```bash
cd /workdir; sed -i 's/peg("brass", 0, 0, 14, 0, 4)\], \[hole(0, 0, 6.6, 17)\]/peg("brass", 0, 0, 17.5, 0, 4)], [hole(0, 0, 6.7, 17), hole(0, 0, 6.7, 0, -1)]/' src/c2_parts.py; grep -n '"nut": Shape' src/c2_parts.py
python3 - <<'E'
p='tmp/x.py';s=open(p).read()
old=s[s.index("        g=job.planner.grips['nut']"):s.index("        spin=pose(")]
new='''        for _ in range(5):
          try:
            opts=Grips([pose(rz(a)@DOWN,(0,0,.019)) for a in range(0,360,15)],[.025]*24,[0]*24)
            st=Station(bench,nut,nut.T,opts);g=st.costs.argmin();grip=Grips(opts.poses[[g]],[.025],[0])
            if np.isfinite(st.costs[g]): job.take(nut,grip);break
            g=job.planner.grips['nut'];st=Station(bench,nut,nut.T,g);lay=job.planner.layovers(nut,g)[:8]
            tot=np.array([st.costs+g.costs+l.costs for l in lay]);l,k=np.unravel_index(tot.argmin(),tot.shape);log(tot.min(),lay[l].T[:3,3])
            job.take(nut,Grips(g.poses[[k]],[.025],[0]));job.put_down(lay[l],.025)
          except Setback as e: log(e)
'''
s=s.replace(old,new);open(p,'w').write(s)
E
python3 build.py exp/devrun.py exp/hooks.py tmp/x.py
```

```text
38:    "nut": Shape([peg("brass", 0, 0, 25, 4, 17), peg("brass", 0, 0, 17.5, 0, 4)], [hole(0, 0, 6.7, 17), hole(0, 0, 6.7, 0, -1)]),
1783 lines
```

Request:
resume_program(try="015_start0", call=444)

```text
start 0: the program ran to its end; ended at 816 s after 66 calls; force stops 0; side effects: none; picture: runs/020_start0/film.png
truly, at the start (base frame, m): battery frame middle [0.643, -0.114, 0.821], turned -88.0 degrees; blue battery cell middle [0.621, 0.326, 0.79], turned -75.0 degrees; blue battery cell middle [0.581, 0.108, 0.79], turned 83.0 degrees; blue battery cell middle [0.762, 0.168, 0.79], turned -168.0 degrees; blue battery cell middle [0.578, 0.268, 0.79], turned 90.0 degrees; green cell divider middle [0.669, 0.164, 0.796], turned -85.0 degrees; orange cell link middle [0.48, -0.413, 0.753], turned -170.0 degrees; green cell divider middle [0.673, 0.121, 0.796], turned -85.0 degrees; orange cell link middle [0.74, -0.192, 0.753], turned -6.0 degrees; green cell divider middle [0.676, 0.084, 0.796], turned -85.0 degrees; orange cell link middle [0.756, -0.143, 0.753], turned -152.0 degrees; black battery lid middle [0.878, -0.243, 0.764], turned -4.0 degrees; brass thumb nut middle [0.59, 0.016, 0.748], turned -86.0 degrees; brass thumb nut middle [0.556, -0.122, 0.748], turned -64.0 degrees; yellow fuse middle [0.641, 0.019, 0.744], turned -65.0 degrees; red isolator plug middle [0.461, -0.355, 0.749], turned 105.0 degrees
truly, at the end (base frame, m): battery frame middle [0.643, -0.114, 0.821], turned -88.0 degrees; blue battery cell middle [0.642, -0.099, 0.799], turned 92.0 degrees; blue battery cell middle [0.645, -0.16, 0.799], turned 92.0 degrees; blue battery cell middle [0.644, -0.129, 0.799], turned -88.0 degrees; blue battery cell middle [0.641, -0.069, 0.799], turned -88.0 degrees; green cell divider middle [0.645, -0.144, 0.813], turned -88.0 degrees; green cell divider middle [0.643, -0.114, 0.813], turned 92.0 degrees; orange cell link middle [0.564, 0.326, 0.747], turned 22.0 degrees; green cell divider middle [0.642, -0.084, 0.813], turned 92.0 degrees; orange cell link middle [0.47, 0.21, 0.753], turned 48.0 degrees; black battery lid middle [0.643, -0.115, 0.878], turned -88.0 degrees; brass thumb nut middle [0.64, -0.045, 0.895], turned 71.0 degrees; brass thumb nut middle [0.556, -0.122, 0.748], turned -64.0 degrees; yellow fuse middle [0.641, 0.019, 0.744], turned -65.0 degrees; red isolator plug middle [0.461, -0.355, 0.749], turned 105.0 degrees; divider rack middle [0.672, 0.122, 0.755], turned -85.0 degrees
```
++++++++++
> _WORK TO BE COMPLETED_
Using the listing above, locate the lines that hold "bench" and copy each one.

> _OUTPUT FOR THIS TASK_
            st=Station(bench,nut,nut.T,opts);g=st.costs.argmin();grip=Grips(opts.poses[[g]],[.025],[0])
            g=job.planner.grips['nut'];st=Station(bench,nut,nut.T,g);lay=job.planner.layovers(nut,g)[:8]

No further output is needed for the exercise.